Global Supply Capability
Our global supply capability is supported by an extensive international distribution network, enabling seamless export to over 50 countries. We offer bulk supply options for large-volume orders, with logistics partnerships ensuring timely delivery and cost-efficiency. Supply chain reliability is guaranteed through redundant inventory systems, real-time tracking, and compliance with customs and import regulations. Our infrastructure supports both short-term and long-term contracts, ensuring consistent availability for pharmaceutical buyers worldwide.
Why Choose Us
Pharmaceutical distributors, exporters, and contract manufacturing partners benefit from our expertise in bulk supply, regulatory compliance, and scalable production. Our commitment to quality, coupled with flexible manufacturing solutions and global distribution networks, positions us as a trusted supplier in the pharmaceutical industry. We provide end-to-end support, from formulation development to export-ready packaging, ensuring clients meet market demands with precision and reliability.
Bulk Supply Inquiry
We offer robust bulk supply capabilities for pharmaceutical manufacturers and exporters. For inquiries regarding large-volume orders, production timelines, or customized packaging solutions, please contact us at info@delwishealthcare.com.
FAQs
What certifications does your facility hold?

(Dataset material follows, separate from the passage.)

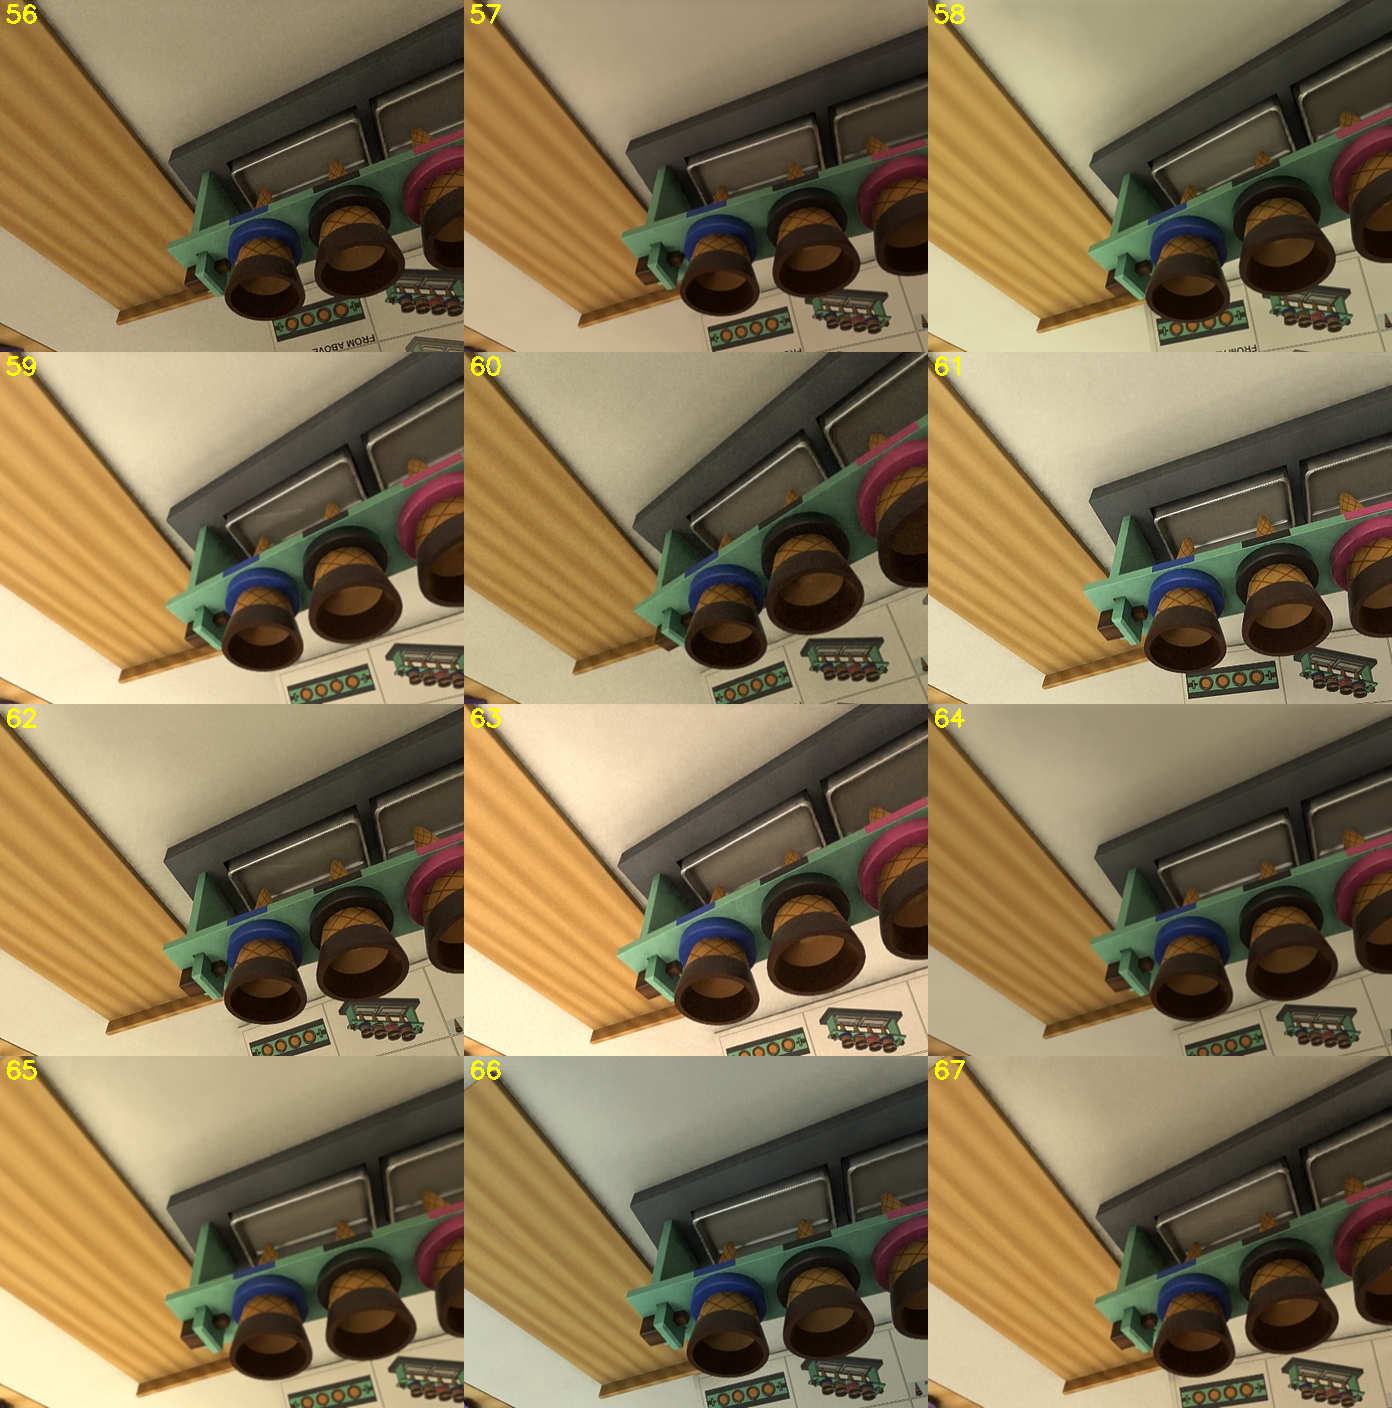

Our facility is certified under GMP, ISO 9001, and WHO guidelines, ensuring compliance with global pharmaceutical standards.
Can you customize packaging for Maxtrid Syrup?
Yes, we offer customization of packaging, including labeling and outer box designs, to meet specific client requirements.
What is the shelf life of Maxtrid Syrup?
The product has a shelf life of 24 months when stored under recommended conditions, validated through stability studies.
Do you support private label manufacturing?
Yes, we provide private label manufacturing services, allowing clients to brand the product under their own specifications.
What are your minimum order quantities for bulk supply?
We accommodate bulk orders starting from 1,000 units, with flexible quantities based on client needs.
How do you ensure product consistency during large-scale production?
Our manufacturing processes include real-time monitoring, in-process controls, and batch validation to ensure consistency across all production runs.
Can you export to specific regions?
Yes, we have established export capabilities to over 50 countries, with compliance measures tailored to regional regulatory requirements.
What quality control measures are in place for each batch?
Each batch undergoes HPLC, dissolution testing, microbial limit checks, and stability validation to ensure quality and safety.
How long does production take for custom orders?
Production timelines vary based on order complexity, but we offer expedited timelines for urgent requirements.
Do you provide documentation for regulatory submissions?
Yes, we supply complete documentation, including batch certificates, analytical reports, and regulatory compliance records.